The terms "electronic signature" and "digital signature" are often used interchangeably — but they mean very different things. Understanding the distinction helps you choose the right approach for your documents.
An electronic signature (e-signature) is any electronic mark that represents a person's intent to agree to a document. This includes a drawn signature on a touchscreen, a typed name in a signature font, a scanned image of a handwritten signature, or even clicking "I Agree" on a webpage. E-signatures are legally valid under laws like the ESIGN Act (US) and eIDAS (EU) for most business contracts.
A digital signature is a specific type of electronic signature that uses cryptographic technology — a public/private key pair — to mathematically bind the signer's identity to the document. Digital signatures provide a verifiable audit trail and are tamper-evident. Changes to the document after signing invalidate the signature. They require a digital certificate issued by a trusted Certificate Authority.
E-signatures are appropriate for standard business contracts, NDAs, employment agreements, sales contracts, rental agreements, and most everyday documents where the parties trust each other's identity. Services like pdfeditor.onl create electronic signatures.
Tip: For the vast majority of business use cases — including legally binding contracts — a simple e-signature is sufficient and legally enforceable.
Digital signatures are required for regulated industries with strict identity verification requirements — such as pharmaceutical trial documentation, government filings, medical device compliance, and financial instruments subject to specific regulations.

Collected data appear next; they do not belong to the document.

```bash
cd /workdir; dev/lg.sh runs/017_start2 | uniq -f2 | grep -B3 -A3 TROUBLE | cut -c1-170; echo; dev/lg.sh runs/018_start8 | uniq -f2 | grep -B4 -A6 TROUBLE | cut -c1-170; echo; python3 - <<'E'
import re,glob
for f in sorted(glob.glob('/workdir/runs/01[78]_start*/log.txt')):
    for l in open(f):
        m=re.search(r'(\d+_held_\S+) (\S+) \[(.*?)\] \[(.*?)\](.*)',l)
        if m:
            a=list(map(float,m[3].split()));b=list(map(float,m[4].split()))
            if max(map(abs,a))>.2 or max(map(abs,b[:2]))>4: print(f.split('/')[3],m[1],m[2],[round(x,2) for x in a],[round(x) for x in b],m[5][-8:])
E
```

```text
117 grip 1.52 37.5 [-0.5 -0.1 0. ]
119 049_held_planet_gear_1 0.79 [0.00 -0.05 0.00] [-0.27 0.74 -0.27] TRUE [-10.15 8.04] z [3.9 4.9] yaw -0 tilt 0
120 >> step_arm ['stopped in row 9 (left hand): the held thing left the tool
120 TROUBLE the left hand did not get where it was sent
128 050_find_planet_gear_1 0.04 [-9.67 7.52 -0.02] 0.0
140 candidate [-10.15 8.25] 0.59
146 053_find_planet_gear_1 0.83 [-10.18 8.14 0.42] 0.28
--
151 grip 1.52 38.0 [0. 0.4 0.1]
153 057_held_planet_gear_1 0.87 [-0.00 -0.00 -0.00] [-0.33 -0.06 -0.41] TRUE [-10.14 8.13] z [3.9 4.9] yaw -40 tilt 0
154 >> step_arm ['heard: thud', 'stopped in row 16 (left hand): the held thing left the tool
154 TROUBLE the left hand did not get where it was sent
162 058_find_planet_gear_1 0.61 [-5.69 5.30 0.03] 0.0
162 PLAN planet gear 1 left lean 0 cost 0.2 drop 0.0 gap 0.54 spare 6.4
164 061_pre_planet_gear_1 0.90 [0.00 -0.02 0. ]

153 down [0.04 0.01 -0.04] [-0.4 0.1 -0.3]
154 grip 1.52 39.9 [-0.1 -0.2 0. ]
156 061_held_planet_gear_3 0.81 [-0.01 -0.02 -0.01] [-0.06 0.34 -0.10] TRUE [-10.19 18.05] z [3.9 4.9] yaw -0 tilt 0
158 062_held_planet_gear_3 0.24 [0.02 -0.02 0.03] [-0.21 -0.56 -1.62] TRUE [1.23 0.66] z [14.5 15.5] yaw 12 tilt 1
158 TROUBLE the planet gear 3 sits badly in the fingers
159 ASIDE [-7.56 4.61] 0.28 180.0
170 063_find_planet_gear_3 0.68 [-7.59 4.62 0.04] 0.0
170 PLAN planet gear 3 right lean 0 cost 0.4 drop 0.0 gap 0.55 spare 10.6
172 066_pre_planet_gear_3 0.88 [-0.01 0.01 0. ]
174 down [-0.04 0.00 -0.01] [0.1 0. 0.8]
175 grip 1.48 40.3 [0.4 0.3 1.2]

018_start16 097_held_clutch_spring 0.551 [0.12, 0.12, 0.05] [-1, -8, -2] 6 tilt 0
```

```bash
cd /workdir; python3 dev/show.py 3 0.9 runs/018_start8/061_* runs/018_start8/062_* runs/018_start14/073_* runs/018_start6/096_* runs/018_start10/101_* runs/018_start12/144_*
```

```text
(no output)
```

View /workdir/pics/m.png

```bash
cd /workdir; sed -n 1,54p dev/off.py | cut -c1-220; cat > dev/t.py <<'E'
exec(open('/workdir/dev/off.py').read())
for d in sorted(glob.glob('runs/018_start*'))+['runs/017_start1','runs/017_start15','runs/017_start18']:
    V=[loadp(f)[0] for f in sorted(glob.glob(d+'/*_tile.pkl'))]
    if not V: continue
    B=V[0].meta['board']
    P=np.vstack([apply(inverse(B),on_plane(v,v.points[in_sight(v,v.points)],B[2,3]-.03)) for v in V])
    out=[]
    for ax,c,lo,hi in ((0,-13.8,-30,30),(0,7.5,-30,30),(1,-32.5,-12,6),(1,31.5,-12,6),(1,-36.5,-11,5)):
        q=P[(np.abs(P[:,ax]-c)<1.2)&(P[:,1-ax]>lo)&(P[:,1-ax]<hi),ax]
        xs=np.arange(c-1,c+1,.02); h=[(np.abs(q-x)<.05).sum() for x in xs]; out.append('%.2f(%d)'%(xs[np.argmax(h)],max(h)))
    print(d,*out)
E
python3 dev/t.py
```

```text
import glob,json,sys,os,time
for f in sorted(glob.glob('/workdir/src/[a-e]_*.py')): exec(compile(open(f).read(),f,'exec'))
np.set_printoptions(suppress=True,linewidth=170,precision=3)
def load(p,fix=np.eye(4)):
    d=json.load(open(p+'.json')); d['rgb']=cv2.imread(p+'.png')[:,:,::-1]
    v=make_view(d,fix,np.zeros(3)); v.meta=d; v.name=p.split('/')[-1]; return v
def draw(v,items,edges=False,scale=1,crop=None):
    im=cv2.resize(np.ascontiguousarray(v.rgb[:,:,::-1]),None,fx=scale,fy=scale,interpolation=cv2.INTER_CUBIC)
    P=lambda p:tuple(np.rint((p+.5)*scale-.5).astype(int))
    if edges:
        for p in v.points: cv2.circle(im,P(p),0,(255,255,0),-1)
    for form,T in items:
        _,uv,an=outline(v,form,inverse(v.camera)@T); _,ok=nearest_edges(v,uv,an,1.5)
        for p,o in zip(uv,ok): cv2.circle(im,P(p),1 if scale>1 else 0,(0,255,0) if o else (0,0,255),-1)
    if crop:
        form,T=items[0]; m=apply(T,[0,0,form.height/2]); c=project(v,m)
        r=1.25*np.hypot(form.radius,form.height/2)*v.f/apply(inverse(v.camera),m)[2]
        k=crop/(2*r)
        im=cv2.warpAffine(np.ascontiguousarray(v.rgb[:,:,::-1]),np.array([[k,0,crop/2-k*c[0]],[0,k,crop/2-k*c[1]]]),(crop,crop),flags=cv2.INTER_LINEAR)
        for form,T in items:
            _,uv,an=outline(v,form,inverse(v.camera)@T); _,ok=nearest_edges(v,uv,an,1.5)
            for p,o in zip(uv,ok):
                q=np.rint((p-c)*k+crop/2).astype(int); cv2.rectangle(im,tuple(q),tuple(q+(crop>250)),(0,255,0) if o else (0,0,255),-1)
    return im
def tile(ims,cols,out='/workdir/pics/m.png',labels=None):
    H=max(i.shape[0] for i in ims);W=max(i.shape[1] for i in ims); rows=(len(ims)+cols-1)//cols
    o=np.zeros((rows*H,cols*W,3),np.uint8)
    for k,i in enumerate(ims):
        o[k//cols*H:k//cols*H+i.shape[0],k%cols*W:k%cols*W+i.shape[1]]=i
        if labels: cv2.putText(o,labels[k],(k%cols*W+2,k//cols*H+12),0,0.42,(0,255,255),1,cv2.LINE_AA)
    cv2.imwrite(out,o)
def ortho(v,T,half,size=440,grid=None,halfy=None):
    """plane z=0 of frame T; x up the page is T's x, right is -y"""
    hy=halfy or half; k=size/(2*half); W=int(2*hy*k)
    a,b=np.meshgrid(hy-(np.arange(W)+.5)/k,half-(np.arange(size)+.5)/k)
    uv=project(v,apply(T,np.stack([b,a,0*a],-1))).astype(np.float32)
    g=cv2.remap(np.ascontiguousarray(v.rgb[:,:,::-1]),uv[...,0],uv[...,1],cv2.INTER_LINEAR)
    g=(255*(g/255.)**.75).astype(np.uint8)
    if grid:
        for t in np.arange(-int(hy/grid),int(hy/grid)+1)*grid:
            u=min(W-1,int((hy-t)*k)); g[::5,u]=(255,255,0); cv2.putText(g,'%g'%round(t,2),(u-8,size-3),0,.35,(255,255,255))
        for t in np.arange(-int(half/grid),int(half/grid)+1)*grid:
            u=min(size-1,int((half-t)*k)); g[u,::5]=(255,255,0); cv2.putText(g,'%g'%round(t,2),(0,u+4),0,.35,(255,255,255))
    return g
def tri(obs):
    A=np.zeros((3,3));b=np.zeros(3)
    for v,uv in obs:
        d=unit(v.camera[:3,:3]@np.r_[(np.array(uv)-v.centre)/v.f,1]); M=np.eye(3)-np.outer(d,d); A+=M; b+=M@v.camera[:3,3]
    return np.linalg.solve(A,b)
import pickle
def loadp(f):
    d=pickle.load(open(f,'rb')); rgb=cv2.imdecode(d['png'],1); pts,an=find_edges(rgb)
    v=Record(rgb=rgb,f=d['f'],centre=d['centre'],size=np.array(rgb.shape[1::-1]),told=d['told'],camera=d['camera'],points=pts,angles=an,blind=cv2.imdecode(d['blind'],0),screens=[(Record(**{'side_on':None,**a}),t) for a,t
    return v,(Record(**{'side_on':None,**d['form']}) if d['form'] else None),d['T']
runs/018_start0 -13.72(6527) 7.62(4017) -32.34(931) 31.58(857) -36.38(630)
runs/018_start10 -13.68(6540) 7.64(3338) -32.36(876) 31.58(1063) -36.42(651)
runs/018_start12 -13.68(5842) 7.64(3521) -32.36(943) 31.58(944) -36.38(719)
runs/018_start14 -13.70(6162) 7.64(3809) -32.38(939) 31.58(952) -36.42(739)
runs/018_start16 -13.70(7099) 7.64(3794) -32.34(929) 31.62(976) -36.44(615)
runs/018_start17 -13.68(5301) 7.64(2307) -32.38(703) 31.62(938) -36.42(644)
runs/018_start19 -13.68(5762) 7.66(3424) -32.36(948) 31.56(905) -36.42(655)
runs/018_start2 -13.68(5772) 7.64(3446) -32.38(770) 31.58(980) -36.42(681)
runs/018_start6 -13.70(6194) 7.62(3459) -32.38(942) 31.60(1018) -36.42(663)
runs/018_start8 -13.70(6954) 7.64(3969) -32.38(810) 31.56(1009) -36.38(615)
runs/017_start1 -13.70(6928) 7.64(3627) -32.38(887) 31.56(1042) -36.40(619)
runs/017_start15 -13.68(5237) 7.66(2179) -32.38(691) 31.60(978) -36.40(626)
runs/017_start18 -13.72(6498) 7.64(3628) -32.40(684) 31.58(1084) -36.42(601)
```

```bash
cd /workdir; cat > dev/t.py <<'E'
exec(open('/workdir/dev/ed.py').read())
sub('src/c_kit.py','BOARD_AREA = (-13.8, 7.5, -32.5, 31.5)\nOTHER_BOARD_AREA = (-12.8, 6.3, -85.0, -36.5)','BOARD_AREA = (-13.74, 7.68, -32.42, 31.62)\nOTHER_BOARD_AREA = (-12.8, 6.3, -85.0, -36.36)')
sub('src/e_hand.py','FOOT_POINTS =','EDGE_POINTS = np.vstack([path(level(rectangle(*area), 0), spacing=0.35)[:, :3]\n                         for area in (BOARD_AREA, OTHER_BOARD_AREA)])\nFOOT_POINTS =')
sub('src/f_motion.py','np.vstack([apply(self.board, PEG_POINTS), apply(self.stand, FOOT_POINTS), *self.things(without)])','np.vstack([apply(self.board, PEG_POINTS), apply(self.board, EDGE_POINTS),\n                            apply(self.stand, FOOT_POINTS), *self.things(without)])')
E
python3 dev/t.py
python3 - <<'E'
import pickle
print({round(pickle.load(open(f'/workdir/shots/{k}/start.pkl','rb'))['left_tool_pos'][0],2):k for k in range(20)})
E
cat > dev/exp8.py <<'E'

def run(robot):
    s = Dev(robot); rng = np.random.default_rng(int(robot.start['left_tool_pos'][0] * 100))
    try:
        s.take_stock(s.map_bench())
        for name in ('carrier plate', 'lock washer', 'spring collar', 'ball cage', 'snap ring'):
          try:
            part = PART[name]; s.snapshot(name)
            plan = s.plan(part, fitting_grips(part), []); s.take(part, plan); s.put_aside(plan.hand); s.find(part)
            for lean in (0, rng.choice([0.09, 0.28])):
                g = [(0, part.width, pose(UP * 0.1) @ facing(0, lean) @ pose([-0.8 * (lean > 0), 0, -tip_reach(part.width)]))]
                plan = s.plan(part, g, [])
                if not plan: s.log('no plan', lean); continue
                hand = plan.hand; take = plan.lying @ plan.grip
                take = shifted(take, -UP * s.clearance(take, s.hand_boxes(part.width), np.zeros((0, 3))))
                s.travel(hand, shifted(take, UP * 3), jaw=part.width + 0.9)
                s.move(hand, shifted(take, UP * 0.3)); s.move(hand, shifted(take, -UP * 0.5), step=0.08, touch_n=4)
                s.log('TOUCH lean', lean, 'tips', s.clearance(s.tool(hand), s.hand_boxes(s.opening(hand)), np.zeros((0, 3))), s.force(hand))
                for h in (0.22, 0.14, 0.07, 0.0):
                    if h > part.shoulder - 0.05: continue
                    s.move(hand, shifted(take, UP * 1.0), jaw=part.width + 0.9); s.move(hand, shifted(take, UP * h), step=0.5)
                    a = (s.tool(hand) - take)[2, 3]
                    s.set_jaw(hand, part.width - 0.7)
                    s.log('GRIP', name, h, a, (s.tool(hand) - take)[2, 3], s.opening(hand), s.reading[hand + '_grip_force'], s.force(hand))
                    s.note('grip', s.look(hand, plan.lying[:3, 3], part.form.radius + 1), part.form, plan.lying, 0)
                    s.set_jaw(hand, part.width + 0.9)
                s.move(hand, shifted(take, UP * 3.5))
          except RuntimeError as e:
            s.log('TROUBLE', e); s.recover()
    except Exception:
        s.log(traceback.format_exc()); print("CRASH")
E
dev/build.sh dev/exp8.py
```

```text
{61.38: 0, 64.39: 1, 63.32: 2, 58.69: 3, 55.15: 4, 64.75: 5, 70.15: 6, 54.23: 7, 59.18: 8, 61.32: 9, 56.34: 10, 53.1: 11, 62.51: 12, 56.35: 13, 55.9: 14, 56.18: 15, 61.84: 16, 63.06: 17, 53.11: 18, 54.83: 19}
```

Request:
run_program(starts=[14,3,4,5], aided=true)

They require a paid certificate from a Certificate Authority.
Yes, for most contracts. Under ESIGN (US), eIDAS (EU), and equivalent laws in over 60 countries, electronic signatures are legally enforceable for standard commercial agreements.
Electronic signatures. The drawn or typed signature is embedded as a visual mark into the PDF. It is legally valid for most business contracts but does not include a cryptographic certificate.
Digital signatures require identity verification through a Certificate Authority. Electronic signatures rely on the surrounding context — email records, IP logs, and timestamp data — as evidence of intent.